With Nancy Ireson, Whitley co-curated Elijah Pierce's America, a retrospective of the works of American woodcarver Elijah Pierce exhibited at the Barnes Foundation in Philadelphia, Pennsylvania. Later that year, she oversaw Possessions, a section of the virtual "Frieze Viewing Room" that focuses on spirituality in contemporary art. In 2021, she was appointed to the Commission for Diversity in the Public Realm, a committee overseeing diversity in London's public monuments and its street and building names.

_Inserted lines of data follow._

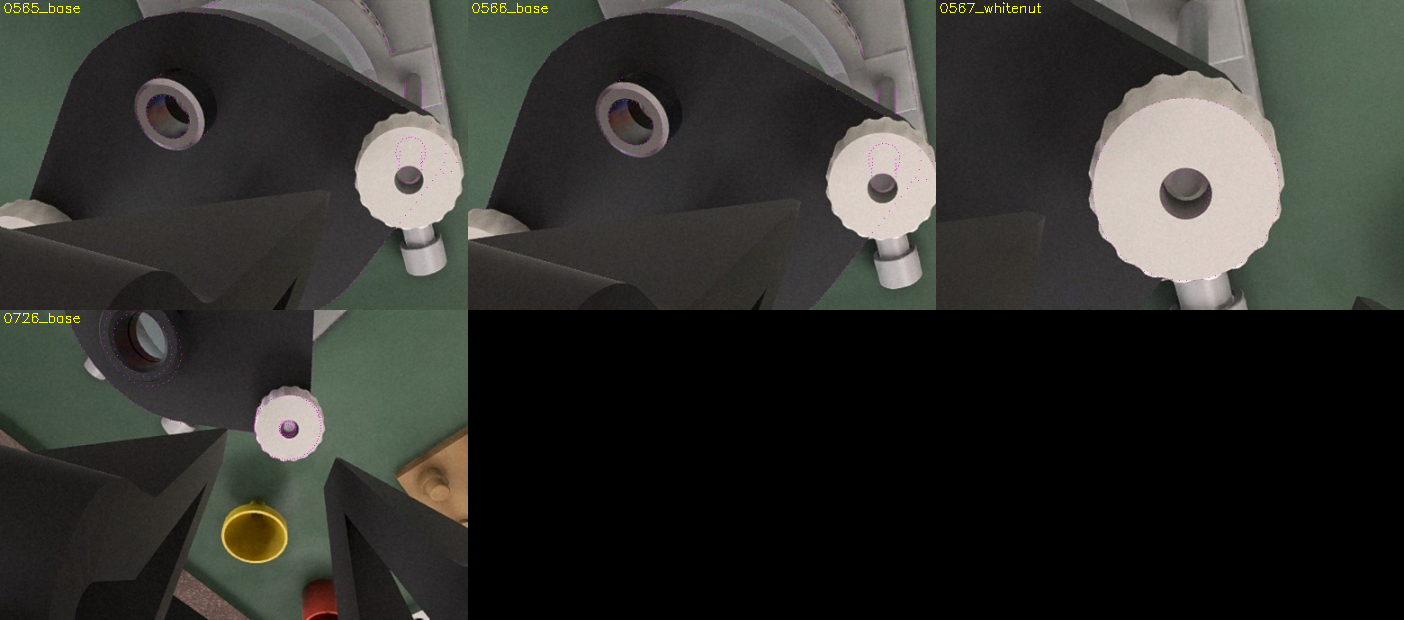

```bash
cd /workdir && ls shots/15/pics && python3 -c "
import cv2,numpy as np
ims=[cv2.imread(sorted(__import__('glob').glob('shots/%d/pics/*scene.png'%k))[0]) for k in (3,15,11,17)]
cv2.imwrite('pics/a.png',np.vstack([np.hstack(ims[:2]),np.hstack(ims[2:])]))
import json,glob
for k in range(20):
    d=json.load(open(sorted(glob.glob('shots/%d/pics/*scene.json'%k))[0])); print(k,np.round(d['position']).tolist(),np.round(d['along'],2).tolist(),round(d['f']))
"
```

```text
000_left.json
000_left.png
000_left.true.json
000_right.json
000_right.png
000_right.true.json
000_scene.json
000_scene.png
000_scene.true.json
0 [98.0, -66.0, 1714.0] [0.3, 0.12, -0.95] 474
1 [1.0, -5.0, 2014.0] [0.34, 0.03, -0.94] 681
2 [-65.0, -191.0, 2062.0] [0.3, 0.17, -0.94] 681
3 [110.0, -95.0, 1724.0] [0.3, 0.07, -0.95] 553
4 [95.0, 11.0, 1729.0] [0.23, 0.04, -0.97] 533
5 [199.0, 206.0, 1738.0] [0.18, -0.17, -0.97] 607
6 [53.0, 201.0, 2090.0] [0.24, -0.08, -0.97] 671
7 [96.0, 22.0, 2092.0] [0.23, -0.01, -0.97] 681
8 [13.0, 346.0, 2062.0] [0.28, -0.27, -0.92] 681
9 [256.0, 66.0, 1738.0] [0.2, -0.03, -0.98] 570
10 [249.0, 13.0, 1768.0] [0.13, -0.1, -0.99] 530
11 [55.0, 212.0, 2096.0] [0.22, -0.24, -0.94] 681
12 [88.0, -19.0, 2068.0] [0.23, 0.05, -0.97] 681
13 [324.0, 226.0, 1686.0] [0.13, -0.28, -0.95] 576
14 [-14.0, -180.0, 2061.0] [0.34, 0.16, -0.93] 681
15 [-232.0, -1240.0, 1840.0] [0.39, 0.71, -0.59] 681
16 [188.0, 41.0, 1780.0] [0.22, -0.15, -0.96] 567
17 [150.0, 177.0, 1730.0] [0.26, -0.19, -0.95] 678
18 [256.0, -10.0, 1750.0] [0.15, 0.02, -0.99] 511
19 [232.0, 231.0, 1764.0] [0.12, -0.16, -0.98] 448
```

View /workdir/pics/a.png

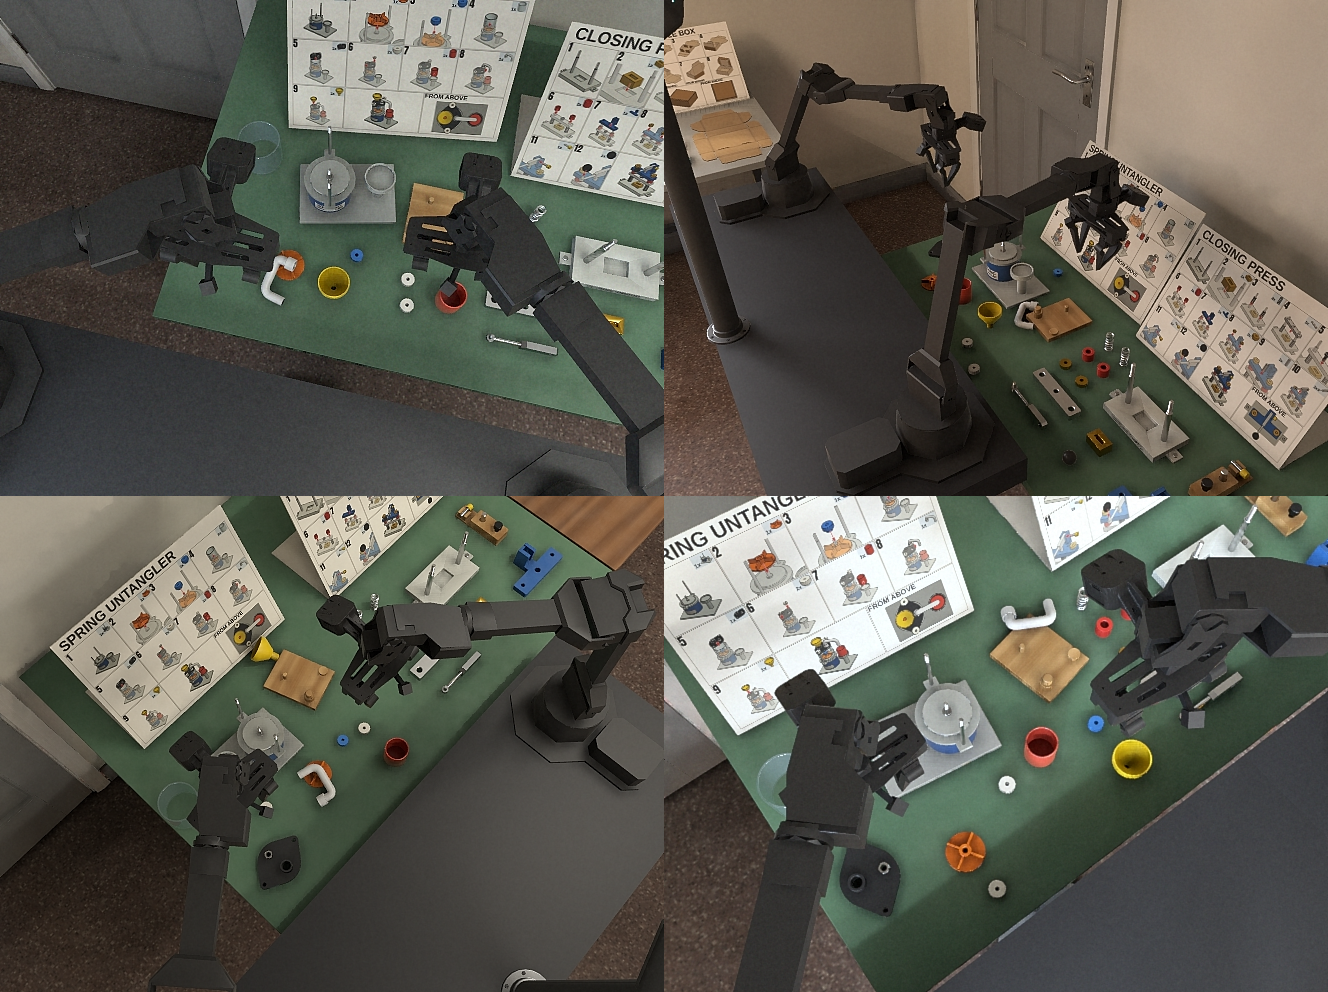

Whitley worked on a children's book written by Sharna Jackson, Black Artists Shaping the World, which serves as an introduction to Black artists for young audiences. The book won the 2022 Information Book Award from the School Library Association. The gallery announced in late 2024 that Whitley would leave her post as director in early 2025.

Whitley was appointed an Honorary Officer of the Order of the British Empire (OBE) in the 2025 Special Honours for services to Art.